La estremecedora confesión de Mariuxi Domínguez: «Doy asco, a nadie le importo»
"Ya toqué piso y cambié de actitud (...) Hace un año ahora creo y confío en mí", reveló.


"Hace unos dos años una amiga me dijo 'tienes que moverte, si no te mueves, estás en una exquisita zona de confort, prefieres estar en la mierda que salir adelante'", fue parte del relato con el que la ecuatoriana Mariuxi Domínguez sorprendió a sus seguidores.
Fue primero a través de su cuenta de Instagram, donde la exchica Yingo expresó que "doy asco! A nadie le importo!! Estoy de sobra en el mundo!".
"Algín día lo notaron?? Pues no, pero es un proceso un ciclo, un 'estado enfermante' donde uno siente que no tiene salidas, y que todo se pone cada vez peor", agregó.
Domínguez ahondó en el matinal Hola Chile, de La Red, el estado depresivo que padecía y no sólo gatillado por deudas adquiridas por culpa de sus amigos, sino que también por la violencia sicológica que sufrió por parte de "tu pareja, gente donde busca trabajo, incluso, amigos".
"No tuve que comer y sin tener ningún peso (…) Mi familia nunca se enteró, a mi pareja nunca le demostr me dijo 'con qué vas a salir, qué te pasa hoy'. Tenía tantos problemas que mi idea era apoyarlos. Mi familia recién en diciembre se enteraron porque les conté", reveló.

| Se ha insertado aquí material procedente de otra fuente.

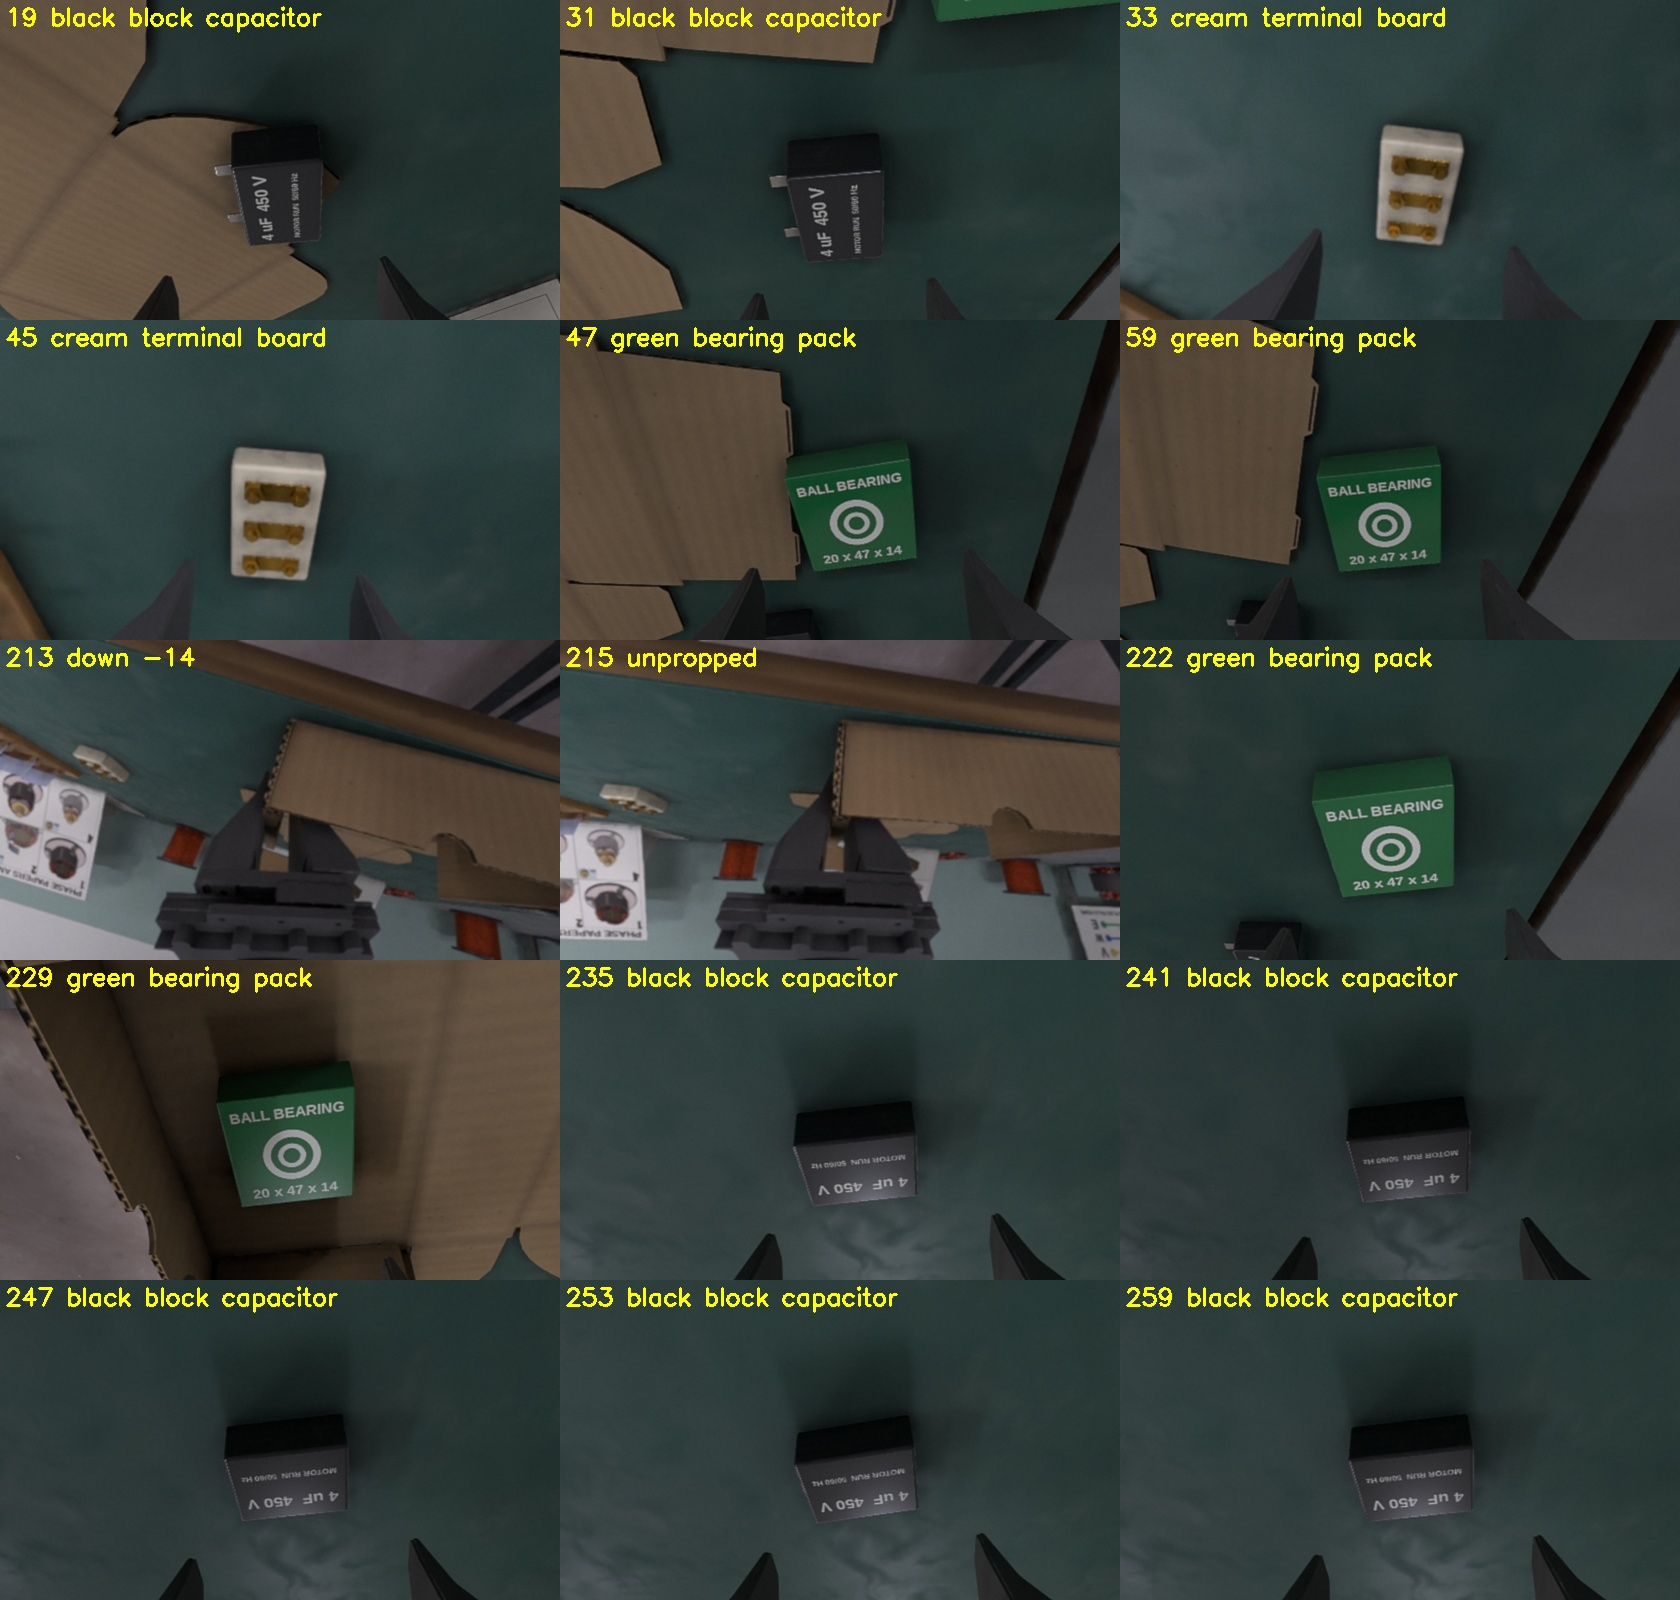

Y agregó: "Antes de salir de Yingo no sabía que era una depresión, año y medio antes de salir me ofrecieron periodismo deportivo y quise renunciar a Yingo y me dijeron que no, si lo hacía, dejaba Sinvergüenzas. Y yo no quería (…) Poco antes de renovar, lancé licencia sicológica".
"Mi madre tenía cáncer, era una lucha conmigo. Intenté hacer otras cosas, pero nada salía. Iba predispuesta a eso (…) Me habían cortado el agua, pero el caso económico fue de golpe, cuando salí del programa estaba sumamente bien, pero los amigos y pareja pedían y yo tiraba cheques. Caí en cama cinco meses y no me podía mover y veía el banco y tenía 7 millones, 20 millones menos (…) me levanté y tenía 300 lucas y no me alcanza para el arriendo", contó.
Domínguez agregó que "quitarse la vida, hay que ser muy valiente y yo soy muy cobarde (…) Cuando uno está con depresión, es no querer existir.
"Un productor de Yingo un dia me dijo, el lunes empezaremos la nueva temporaa, puedes bajar unos dos kilos porque te ves avejentada en pantalla. Ahí se desencadenó todo. No quería comer nada. No era feliz, no me veía alegre, prefería tomar agua", agregó la ecuatoriana, que se dio cuenta de que "ya toqué piso y cambié de actitud (…) Hace un año ahora creo y confío en mí".